Breakthrough invasive fungal infections (bIFI) cause significant morbidity and mortality. Their diagnosis can be challenging due to reduced sensitivity to conventional culture techniques, serologic tests, and PCR-based assays in patients undergoing antifungal therapy, and their diagnosis can be delayed contributing to poor patient outcomes. In this review, we provide consensus recommendations on behalf of the European Confederation for Medical Mycology (ECMM) for the diagnosis of bIFI caused by invasive yeasts, molds, and endemic mycoses, to guide diagnostic efforts in patients receiving antifungals and support the design of future clinical trials in the field of clinical mycology. The cornerstone of lab-based diagnosis of breakthrough infections for yeast and endemic mycoses remain conventional culture, to accurately identify the causative pathogen and allow for antifungal susceptibility testing.
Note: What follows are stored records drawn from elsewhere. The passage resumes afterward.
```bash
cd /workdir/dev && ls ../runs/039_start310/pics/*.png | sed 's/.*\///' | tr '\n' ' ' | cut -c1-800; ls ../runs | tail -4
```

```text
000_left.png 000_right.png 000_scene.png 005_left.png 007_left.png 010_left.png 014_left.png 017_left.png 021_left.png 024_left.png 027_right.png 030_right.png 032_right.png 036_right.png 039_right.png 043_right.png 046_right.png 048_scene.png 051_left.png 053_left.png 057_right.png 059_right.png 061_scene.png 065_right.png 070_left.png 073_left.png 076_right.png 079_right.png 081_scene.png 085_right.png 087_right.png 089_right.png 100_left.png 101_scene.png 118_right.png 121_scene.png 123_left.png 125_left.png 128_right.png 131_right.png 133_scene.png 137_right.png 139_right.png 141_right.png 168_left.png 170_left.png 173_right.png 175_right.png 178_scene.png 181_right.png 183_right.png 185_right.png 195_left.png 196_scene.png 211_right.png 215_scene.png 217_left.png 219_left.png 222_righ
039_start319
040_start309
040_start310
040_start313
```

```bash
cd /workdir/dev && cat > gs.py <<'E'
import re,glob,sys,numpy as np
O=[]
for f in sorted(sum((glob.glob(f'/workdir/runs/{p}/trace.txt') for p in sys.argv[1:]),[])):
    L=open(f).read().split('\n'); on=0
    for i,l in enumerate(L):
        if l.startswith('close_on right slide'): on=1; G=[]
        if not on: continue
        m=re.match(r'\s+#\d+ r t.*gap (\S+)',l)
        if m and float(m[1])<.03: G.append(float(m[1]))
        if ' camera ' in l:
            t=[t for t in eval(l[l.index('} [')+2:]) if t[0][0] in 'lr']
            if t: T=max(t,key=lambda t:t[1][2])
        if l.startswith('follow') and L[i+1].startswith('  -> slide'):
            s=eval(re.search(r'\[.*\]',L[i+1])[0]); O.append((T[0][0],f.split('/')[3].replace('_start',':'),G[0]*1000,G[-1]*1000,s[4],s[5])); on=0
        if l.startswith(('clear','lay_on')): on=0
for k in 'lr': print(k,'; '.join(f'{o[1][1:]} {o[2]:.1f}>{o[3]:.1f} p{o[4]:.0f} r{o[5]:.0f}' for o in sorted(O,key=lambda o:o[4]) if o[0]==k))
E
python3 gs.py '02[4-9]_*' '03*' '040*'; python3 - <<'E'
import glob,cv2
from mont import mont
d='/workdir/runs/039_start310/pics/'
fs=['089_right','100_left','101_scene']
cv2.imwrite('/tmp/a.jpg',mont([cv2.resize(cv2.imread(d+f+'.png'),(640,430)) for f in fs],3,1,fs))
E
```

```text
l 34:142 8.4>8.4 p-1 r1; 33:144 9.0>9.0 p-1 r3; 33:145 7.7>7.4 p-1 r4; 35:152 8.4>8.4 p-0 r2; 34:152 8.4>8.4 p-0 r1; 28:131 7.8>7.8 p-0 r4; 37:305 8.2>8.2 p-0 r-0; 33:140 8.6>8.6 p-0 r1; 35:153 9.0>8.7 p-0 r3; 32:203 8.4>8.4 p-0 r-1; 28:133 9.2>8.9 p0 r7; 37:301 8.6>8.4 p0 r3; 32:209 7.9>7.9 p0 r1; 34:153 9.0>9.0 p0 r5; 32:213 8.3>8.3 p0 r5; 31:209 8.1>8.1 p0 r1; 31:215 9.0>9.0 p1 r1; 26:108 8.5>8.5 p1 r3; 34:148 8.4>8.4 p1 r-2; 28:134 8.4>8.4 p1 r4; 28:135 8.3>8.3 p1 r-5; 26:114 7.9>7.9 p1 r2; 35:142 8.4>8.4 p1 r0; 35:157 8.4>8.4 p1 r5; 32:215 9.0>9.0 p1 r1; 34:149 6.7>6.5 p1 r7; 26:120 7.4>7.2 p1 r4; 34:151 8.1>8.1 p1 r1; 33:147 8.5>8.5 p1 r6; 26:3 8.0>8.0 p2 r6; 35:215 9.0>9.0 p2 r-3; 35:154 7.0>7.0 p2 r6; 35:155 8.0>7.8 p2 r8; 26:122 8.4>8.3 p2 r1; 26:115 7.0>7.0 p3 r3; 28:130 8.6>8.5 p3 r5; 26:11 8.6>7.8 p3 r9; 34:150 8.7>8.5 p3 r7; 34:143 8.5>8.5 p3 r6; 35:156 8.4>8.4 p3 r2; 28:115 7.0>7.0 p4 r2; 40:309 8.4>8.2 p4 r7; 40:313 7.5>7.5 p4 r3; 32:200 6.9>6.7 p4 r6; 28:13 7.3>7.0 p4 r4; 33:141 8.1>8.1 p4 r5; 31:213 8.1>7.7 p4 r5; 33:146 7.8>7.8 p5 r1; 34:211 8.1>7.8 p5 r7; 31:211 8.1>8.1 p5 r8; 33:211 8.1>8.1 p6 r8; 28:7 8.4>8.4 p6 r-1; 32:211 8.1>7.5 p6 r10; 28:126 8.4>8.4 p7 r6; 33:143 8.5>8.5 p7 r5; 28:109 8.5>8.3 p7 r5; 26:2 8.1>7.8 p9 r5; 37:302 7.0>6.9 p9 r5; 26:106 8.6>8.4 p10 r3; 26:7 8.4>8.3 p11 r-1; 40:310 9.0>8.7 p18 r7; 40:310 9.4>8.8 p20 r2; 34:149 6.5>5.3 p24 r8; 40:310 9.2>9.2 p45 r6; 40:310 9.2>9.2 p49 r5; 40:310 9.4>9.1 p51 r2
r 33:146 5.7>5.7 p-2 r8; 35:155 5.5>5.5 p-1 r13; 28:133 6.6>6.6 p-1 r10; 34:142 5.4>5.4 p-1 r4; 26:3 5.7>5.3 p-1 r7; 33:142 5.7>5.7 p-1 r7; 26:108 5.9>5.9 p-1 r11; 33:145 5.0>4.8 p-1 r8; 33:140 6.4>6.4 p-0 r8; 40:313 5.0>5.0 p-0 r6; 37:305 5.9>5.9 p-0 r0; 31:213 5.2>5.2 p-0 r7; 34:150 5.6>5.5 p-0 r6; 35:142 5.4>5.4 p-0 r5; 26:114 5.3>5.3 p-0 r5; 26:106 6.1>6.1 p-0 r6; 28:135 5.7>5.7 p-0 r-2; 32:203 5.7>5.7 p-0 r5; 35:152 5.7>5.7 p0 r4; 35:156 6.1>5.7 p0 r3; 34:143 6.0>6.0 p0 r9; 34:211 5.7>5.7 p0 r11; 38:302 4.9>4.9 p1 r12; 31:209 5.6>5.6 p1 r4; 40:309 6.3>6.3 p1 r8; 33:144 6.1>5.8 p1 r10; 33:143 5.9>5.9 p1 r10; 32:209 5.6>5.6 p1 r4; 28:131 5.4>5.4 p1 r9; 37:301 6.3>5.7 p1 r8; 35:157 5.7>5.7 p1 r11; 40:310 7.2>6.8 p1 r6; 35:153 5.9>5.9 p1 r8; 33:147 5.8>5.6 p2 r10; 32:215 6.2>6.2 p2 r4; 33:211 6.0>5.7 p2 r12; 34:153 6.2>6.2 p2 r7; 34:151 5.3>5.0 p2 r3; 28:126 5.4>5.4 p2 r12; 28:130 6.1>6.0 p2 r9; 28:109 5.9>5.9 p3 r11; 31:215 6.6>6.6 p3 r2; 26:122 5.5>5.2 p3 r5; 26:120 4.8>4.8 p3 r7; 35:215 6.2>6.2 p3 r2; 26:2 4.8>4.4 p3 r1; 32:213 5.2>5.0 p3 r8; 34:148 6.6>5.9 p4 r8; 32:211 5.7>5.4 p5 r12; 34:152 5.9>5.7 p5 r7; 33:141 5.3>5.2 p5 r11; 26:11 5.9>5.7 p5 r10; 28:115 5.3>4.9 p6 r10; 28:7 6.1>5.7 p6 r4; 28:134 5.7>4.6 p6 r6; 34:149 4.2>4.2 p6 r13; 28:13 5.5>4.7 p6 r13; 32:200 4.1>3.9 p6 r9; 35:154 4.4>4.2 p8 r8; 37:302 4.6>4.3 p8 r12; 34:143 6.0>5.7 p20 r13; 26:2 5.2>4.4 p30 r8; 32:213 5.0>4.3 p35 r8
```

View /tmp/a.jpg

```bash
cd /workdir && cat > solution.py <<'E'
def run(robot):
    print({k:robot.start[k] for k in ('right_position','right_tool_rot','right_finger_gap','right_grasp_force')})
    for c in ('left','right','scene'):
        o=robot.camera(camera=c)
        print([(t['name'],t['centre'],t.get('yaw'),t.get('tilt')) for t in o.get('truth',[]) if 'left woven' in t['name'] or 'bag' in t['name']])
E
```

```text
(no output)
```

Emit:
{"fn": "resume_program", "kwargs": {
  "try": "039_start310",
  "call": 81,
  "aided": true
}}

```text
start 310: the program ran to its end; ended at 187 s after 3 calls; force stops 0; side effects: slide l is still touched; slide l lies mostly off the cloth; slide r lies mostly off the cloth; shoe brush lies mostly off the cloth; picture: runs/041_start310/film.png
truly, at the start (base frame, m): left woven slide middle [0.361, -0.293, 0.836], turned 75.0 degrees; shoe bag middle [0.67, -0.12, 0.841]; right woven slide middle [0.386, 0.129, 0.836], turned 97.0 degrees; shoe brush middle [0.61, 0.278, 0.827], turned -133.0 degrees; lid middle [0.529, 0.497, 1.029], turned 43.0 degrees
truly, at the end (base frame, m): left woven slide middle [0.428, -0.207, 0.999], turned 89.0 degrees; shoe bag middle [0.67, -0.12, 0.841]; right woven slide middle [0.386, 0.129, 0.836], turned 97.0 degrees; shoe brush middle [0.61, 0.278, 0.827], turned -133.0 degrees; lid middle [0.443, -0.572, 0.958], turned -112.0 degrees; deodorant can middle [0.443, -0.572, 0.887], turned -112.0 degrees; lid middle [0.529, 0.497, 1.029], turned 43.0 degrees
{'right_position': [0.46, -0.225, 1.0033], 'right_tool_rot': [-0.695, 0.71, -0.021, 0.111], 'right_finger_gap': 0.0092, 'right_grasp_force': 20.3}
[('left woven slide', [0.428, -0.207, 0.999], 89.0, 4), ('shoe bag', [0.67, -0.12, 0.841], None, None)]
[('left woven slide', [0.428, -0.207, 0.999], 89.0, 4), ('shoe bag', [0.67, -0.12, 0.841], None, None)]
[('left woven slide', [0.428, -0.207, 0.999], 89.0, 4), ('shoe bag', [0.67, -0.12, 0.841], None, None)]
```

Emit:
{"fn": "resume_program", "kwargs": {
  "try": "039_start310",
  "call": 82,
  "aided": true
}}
The impact of non-culture-based methods are not well-studied for the definite diagnosis of breakthrough invasive yeast infections. Non-culture-based methods have an important role for the diagnosis of breakthrough invasive mold infections, in particular invasive aspergillosis, and a combination of testing involving conventional culture, antigen-based assays, and PCR-based assays should be considered. Multiple diagnostic modalities, including histopathology, culture, antibody, and/or antigen tests and occasionally PCR-based assays may be required to diagnose breakthrough endemic mycoses. A need exists for diagnostic tests that are effective, simple, cheap, and rapid to enable the diagnosis of bIFI in patients taking antifungals.

Department

Description

Provenance

Citation

Published Version (Please cite this version)

10.3390/jof6040216

Publication Info

Jenks, Jeffrey D, Jean-Pierre Gangneux, Ilan S Schwartz, Ana Alastruey-Izquierdo, Katrien Lagrou, George R Thompson Iii, Cornelia Lass-Flörl, Martin Hoenigl, et al. (2020). Diagnosis of Breakthrough Fungal Infections in the Clinical Mycology Laboratory: An ECMM Consensus Statement. Journal of fungi (Basel, Switzerland), 6(4). p. 216. 10.3390/jof6040216 Retrieved from https://hdl.handle.net/10161/28611.

This is constructed from limited available data and may be imprecise. To cite this article, please review & use the official citation provided by the journal.

Scholars@Duke

Jenks

Jeffrey Daniel Jenks

Adjunct Associate Professor in the Department of Medicine
Schwartz

Ilan Schwartz

Associate Professor of Medicine

Unless otherwise indicated, scholarly articles published by Duke faculty members are made available here with a CC-BY-NC (Creative Commons Attribution Non-Commercial) license, as enabled by the Duke Open Access Policy. If you wish to use the materials in ways not already permitted under CC-BY-NC, please consult the copyright owner. Other materials are made available here through the author’s grant of a non-exclusive license to make their work openly accessible.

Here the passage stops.